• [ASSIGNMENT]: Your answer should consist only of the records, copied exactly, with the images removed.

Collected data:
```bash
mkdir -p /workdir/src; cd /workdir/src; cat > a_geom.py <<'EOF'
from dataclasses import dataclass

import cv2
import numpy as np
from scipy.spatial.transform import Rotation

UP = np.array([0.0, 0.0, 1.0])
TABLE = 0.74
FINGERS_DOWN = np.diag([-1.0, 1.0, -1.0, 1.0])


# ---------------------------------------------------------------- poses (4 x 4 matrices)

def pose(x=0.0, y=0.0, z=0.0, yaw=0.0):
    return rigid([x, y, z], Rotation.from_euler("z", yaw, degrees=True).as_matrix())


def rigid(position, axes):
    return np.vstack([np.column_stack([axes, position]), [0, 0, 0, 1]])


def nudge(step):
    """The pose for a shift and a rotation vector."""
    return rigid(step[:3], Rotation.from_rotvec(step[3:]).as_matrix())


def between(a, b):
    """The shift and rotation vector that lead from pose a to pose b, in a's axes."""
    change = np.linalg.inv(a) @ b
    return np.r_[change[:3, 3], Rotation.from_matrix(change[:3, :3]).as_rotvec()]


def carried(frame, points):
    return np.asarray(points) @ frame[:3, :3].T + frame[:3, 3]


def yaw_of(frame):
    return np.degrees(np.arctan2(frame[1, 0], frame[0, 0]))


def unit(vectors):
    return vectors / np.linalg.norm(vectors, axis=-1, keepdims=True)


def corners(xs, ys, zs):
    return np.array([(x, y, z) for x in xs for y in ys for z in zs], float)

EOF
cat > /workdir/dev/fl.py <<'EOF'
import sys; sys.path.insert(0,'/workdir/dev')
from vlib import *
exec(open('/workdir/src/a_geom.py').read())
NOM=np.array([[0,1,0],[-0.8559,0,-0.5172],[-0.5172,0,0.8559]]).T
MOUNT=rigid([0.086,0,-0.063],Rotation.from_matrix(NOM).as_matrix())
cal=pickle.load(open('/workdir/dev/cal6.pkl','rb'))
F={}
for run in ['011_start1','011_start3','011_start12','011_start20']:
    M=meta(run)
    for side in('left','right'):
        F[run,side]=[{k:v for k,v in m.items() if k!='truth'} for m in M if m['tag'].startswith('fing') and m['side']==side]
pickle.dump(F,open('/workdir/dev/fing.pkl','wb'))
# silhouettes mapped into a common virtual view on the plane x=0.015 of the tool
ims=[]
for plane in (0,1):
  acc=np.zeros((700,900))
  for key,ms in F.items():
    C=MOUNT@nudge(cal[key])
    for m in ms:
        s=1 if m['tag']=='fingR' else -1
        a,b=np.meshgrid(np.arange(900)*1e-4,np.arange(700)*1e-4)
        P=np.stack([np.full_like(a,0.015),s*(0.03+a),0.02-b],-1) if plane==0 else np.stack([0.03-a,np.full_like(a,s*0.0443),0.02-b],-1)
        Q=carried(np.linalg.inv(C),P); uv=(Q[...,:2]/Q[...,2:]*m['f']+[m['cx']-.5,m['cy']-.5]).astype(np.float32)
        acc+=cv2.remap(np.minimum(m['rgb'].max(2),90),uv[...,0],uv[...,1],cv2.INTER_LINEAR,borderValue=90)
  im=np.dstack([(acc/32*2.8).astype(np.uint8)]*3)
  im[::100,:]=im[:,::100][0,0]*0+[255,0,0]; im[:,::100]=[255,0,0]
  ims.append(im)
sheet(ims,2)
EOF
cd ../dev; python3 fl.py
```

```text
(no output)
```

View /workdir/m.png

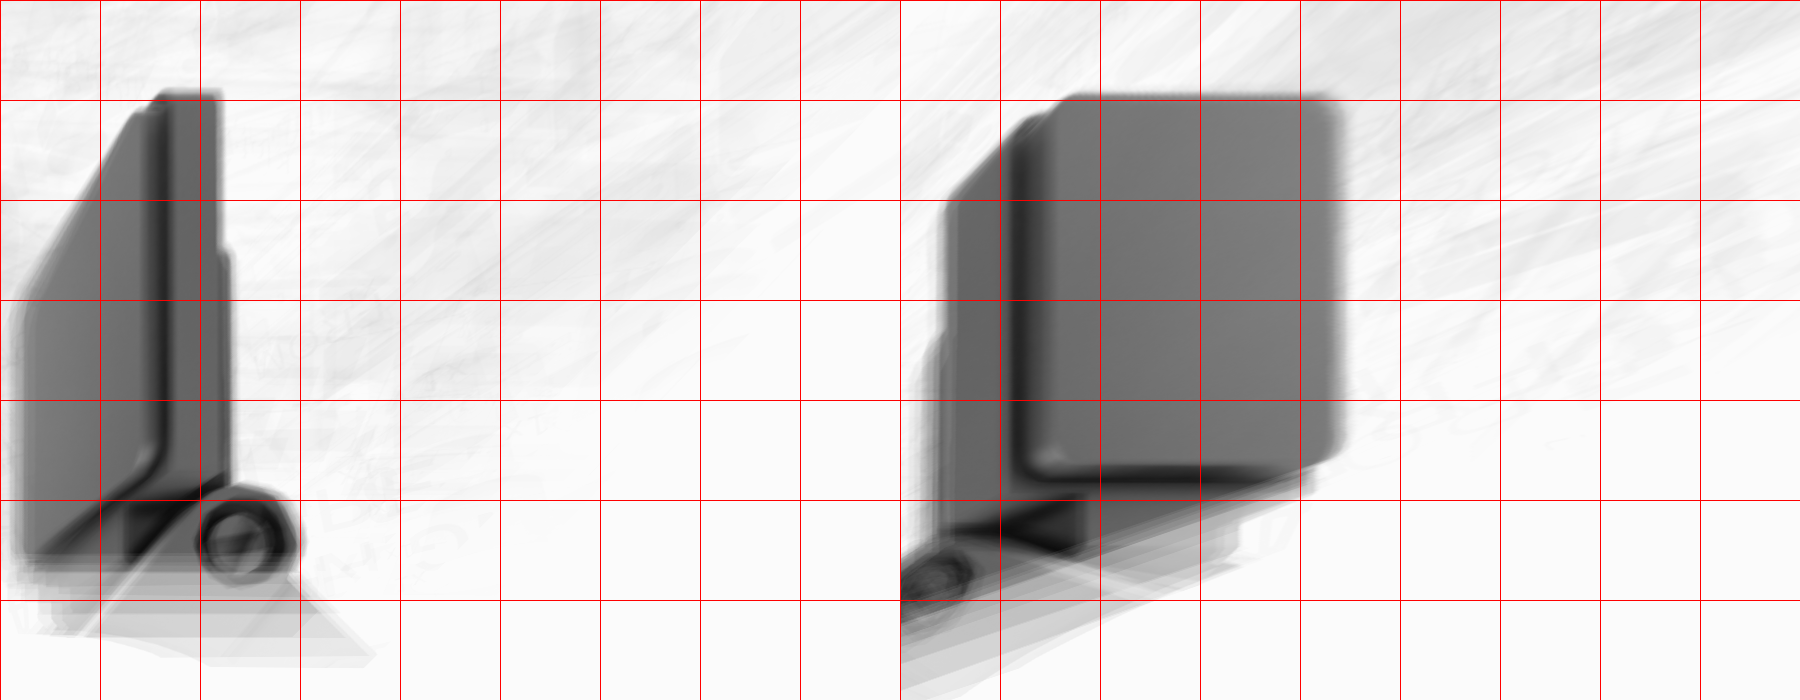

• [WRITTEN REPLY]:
```bash
mkdir -p /workdir/src; cd /workdir/src; cat > a_geom.py <<'EOF'
from dataclasses import dataclass

import cv2
import numpy as np
from scipy.spatial.transform import Rotation

UP = np.array([0.0, 0.0, 1.0])
TABLE = 0.74
FINGERS_DOWN = np.diag([-1.0, 1.0, -1.0, 1.0])


# ---------------------------------------------------------------- poses (4 x 4 matrices)

def pose(x=0.0, y=0.0, z=0.0, yaw=0.0):
    return rigid([x, y, z], Rotation.from_euler("z", yaw, degrees=True).as_matrix())


def rigid(position, axes):
    return np.vstack([np.column_stack([axes, position]), [0, 0, 0, 1]])


def nudge(step):
    """The pose for a shift and a rotation vector."""
    return rigid(step[:3], Rotation.from_rotvec(step[3:]).as_matrix())


def between(a, b):
    """The shift and rotation vector that lead from pose a to pose b, in a's axes."""
    change = np.linalg.inv(a) @ b
    return np.r_[change[:3, 3], Rotation.from_matrix(change[:3, :3]).as_rotvec()]


def carried(frame, points):
    return np.asarray(points) @ frame[:3, :3].T + frame[:3, 3]


def yaw_of(frame):
    return np.degrees(np.arctan2(frame[1, 0], frame[0, 0]))


def unit(vectors):
    return vectors / np.linalg.norm(vectors, axis=-1, keepdims=True)


def corners(xs, ys, zs):
    return np.array([(x, y, z) for x in xs for y in ys for z in zs], float)

EOF
cat > /workdir/dev/fl.py <<'EOF'
import sys; sys.path.insert(0,'/workdir/dev')
from vlib import *
exec(open('/workdir/src/a_geom.py').read())
NOM=np.array([[0,1,0],[-0.8559,0,-0.5172],[-0.5172,0,0.8559]]).T
MOUNT=rigid([0.086,0,-0.063],Rotation.from_matrix(NOM).as_matrix())
cal=pickle.load(open('/workdir/dev/cal6.pkl','rb'))
F={}
for run in ['011_start1','011_start3','011_start12','011_start20']:
    M=meta(run)
    for side in('left','right'):
        F[run,side]=[{k:v for k,v in m.items() if k!='truth'} for m in M if m['tag'].startswith('fing') and m['side']==side]
pickle.dump(F,open('/workdir/dev/fing.pkl','wb'))
# silhouettes mapped into a common virtual view on the plane x=0.015 of the tool
ims=[]
for plane in (0,1):
  acc=np.zeros((700,900))
  for key,ms in F.items():
    C=MOUNT@nudge(cal[key])
    for m in ms:
        s=1 if m['tag']=='fingR' else -1
        a,b=np.meshgrid(np.arange(900)*1e-4,np.arange(700)*1e-4)
        P=np.stack([np.full_like(a,0.015),s*(0.03+a),0.02-b],-1) if plane==0 else np.stack([0.03-a,np.full_like(a,s*0.0443),0.02-b],-1)
        Q=carried(np.linalg.inv(C),P); uv=(Q[...,:2]/Q[...,2:]*m['f']+[m['cx']-.5,m['cy']-.5]).astype(np.float32)
        acc+=cv2.remap(np.minimum(m['rgb'].max(2),90),uv[...,0],uv[...,1],cv2.INTER_LINEAR,borderValue=90)
  im=np.dstack([(acc/32*2.8).astype(np.uint8)]*3)
  im[::100,:]=im[:,::100][0,0]*0+[255,0,0]; im[:,::100]=[255,0,0]
  ims.append(im)
sheet(ims,2)
EOF
cd ../dev; python3 fl.py
```

```text
(no output)
```

View /workdir/m.png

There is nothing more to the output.